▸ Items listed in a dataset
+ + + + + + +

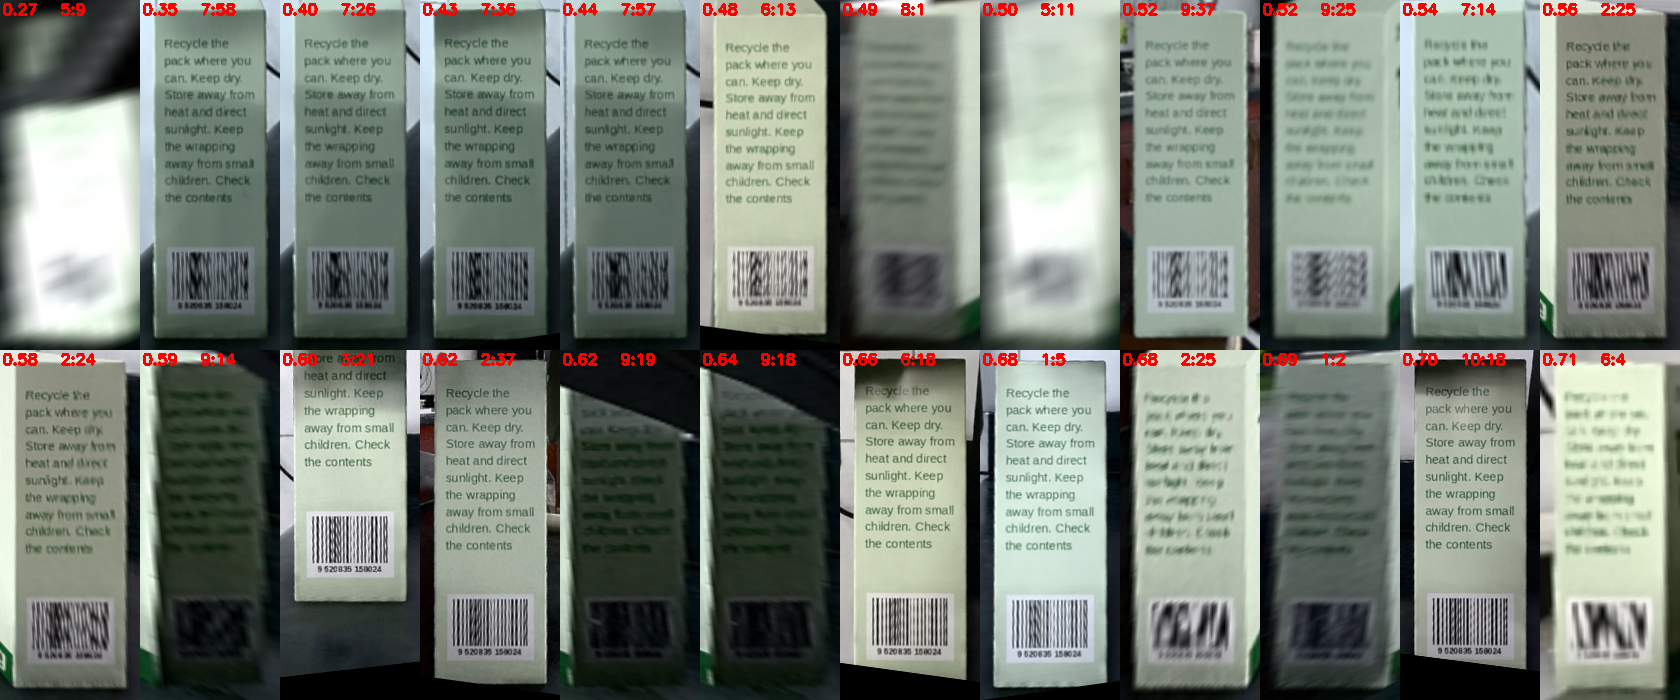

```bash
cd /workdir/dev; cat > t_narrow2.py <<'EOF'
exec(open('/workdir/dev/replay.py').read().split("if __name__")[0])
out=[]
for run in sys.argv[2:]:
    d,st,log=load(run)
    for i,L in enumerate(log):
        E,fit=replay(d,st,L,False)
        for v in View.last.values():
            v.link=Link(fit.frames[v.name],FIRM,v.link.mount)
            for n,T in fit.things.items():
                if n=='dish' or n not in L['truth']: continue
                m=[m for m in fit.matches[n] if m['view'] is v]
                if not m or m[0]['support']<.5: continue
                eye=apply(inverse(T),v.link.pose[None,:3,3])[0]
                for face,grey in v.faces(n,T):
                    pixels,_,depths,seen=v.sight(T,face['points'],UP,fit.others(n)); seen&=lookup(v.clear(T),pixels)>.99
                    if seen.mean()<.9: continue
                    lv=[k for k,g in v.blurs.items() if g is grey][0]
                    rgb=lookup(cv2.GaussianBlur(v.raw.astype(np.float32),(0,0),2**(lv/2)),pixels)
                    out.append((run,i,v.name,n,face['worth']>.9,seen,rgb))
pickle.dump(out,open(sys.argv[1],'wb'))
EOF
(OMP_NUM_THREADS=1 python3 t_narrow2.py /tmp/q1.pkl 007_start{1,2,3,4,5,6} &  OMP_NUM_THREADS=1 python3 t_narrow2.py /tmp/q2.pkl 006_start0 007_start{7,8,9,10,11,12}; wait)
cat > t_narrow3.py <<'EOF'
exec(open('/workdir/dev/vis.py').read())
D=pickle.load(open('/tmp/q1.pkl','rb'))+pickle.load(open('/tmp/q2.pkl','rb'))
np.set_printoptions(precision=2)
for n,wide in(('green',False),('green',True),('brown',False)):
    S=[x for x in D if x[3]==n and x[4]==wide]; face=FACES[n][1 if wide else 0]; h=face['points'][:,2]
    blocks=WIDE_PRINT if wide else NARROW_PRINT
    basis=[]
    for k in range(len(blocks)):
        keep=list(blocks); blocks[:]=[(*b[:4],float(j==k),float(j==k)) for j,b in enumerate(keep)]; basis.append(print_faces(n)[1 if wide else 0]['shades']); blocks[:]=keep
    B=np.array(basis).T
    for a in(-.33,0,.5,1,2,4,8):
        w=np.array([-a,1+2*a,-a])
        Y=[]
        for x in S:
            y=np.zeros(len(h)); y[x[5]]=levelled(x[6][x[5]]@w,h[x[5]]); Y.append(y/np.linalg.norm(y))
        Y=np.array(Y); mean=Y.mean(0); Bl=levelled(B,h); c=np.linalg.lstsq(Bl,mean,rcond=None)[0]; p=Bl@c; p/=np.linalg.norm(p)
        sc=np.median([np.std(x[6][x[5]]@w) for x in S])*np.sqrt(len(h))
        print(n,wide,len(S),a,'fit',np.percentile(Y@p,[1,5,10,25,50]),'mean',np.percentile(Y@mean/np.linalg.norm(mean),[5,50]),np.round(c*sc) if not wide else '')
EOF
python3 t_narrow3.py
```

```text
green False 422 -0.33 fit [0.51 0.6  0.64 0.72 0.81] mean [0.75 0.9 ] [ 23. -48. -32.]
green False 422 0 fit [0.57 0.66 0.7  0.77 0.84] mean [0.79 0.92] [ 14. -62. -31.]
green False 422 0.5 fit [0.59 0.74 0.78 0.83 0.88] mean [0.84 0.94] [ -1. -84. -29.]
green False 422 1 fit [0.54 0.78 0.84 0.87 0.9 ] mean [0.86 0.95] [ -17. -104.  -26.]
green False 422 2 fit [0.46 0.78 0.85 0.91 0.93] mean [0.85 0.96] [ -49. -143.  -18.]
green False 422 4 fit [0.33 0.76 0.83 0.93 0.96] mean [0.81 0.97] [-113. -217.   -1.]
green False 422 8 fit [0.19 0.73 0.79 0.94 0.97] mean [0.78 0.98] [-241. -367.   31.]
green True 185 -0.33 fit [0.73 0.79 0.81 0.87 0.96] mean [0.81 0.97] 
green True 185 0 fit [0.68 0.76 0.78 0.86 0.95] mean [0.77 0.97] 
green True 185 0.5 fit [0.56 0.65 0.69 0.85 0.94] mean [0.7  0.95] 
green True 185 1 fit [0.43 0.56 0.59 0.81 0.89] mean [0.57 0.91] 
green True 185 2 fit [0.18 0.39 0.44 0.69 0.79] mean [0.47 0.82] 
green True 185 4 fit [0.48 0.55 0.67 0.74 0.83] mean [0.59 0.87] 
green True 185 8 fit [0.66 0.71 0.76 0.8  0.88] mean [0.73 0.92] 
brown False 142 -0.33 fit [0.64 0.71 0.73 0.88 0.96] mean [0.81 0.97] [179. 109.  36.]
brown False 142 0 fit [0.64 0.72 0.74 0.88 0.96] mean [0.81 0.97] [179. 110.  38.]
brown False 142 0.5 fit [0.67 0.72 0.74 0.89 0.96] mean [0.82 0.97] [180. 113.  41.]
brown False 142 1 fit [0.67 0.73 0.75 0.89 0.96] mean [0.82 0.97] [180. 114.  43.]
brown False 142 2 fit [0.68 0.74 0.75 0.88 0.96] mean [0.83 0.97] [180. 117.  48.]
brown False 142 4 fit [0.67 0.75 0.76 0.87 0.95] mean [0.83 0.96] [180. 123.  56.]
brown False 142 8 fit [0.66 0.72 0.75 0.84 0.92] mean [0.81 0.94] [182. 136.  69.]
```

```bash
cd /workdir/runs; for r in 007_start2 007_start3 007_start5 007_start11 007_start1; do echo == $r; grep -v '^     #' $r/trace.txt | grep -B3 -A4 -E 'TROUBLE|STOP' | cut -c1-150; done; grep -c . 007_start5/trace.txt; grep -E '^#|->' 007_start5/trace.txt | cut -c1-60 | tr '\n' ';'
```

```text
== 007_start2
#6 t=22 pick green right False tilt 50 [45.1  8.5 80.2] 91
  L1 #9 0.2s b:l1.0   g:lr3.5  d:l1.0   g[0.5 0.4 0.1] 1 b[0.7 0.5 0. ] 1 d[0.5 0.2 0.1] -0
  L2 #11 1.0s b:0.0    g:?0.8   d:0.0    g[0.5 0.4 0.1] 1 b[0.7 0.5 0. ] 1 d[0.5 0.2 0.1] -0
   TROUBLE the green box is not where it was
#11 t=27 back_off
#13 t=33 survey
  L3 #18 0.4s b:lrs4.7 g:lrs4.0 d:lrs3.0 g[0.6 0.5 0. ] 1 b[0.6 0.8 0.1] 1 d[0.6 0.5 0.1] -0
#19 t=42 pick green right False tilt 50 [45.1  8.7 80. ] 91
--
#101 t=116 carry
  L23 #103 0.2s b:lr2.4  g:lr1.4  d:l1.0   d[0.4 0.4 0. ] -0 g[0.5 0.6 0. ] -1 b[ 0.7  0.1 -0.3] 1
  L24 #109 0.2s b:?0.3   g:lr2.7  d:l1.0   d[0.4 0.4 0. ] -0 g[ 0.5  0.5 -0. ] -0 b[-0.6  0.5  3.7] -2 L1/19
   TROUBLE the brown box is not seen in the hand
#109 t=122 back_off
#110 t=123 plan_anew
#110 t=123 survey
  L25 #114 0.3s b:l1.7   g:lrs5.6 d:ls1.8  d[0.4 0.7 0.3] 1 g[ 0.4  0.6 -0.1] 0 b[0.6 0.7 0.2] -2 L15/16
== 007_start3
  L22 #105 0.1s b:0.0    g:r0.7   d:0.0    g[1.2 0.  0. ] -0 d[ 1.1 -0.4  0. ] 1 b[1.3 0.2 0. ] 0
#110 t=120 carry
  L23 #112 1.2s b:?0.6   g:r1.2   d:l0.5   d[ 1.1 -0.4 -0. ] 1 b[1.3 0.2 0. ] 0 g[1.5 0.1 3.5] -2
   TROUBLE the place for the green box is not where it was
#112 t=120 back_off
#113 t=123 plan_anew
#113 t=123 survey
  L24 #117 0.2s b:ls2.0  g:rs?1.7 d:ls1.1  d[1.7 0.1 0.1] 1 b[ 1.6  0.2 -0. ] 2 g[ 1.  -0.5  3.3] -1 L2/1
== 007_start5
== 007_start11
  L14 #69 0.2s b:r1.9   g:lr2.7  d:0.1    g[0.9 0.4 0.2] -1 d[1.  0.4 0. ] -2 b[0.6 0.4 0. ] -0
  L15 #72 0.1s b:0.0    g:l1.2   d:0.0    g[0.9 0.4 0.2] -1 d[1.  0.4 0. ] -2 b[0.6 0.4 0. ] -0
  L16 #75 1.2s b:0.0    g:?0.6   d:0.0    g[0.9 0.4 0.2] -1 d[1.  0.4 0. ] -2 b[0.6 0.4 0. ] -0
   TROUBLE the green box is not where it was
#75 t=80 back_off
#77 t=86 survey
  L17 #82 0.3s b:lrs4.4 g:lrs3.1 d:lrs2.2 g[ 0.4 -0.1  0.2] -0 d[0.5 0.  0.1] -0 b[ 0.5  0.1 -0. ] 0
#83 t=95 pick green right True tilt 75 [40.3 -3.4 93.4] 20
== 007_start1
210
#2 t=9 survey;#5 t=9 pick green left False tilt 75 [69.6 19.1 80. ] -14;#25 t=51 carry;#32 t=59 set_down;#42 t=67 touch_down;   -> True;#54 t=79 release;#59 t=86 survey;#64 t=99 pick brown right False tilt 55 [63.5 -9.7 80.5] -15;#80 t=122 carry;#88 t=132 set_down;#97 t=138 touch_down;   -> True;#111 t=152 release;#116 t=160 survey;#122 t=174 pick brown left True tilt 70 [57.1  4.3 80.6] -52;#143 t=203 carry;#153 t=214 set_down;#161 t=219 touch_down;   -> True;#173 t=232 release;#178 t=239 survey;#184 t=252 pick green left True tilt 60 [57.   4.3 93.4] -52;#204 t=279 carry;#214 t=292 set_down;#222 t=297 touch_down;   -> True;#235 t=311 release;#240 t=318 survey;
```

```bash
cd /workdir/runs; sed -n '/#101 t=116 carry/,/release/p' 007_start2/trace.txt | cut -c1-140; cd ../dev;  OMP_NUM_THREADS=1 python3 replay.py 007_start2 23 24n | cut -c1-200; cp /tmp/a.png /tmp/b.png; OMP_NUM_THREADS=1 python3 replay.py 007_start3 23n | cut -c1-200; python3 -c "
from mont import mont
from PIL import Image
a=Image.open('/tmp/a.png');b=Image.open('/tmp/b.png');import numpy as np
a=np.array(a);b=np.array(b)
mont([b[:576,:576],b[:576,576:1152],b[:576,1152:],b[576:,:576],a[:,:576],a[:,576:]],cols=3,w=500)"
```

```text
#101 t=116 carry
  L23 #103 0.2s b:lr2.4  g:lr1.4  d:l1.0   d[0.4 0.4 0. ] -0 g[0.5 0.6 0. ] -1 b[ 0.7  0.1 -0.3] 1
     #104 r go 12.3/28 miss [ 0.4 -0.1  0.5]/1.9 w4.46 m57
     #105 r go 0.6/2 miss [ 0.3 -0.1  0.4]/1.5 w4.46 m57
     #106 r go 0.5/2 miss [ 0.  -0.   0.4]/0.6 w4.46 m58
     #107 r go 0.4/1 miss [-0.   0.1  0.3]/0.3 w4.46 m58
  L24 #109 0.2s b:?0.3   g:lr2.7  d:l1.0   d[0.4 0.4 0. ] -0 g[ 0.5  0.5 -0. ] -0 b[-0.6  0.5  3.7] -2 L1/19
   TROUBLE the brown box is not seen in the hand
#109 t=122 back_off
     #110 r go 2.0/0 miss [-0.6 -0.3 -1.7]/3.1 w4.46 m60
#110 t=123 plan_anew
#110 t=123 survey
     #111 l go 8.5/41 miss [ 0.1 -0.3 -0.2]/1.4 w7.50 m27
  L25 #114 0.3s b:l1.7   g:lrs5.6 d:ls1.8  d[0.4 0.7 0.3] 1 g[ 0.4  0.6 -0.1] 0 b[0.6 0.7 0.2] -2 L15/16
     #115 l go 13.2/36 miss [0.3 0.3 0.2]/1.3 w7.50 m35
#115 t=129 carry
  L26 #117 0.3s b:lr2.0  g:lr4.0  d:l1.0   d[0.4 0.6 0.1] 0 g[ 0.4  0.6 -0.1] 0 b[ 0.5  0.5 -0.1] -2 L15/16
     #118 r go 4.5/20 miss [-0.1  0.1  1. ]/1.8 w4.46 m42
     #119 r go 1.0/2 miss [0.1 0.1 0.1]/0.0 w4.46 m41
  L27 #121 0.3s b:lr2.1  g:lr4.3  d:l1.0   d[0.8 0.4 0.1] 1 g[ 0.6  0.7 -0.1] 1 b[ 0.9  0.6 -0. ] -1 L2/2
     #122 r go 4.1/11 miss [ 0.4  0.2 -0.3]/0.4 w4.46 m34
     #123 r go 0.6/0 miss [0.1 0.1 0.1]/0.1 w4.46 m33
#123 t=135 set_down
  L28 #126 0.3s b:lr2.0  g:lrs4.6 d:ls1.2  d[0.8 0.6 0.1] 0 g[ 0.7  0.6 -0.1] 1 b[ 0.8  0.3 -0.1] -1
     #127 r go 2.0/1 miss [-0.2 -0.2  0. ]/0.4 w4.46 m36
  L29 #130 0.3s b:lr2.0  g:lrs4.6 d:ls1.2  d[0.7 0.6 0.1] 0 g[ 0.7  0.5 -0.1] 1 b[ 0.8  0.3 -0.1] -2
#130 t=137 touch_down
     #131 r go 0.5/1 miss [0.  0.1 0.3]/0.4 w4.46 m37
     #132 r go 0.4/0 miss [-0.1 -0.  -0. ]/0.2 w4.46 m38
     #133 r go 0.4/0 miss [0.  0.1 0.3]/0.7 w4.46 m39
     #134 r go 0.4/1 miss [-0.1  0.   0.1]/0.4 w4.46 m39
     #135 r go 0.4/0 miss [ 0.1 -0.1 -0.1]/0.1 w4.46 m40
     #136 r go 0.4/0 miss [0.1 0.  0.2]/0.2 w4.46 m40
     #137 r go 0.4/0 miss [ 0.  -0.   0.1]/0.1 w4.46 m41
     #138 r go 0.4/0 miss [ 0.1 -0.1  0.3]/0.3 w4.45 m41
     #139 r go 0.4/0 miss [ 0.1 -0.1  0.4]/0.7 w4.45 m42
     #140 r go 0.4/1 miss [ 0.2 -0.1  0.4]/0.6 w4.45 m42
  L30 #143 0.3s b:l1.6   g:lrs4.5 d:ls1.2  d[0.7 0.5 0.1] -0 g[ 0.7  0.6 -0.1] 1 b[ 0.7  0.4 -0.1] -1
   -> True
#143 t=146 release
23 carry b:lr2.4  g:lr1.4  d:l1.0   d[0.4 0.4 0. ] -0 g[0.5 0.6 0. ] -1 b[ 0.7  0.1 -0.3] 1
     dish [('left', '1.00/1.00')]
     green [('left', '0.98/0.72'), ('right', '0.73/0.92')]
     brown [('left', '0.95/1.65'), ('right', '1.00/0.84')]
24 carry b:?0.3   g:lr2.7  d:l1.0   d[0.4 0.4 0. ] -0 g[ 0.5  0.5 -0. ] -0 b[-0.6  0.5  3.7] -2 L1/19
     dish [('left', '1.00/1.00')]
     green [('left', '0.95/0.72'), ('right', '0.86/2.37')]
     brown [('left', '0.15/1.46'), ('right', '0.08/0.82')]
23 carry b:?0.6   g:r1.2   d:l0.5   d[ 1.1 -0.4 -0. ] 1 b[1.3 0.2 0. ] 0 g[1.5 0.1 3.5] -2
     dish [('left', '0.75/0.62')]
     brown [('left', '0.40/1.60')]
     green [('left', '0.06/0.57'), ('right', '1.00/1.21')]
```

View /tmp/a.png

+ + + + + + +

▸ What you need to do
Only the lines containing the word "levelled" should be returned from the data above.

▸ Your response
            y=np.zeros(len(h)); y[x[5]]=levelled(x[6][x[5]]@w,h[x[5]]); Y.append(y/np.linalg.norm(y))
        Y=np.array(Y); mean=Y.mean(0); Bl=levelled(B,h); c=np.linalg.lstsq(Bl,mean,rcond=None)[0]; p=Bl@c; p/=np.linalg.norm(p)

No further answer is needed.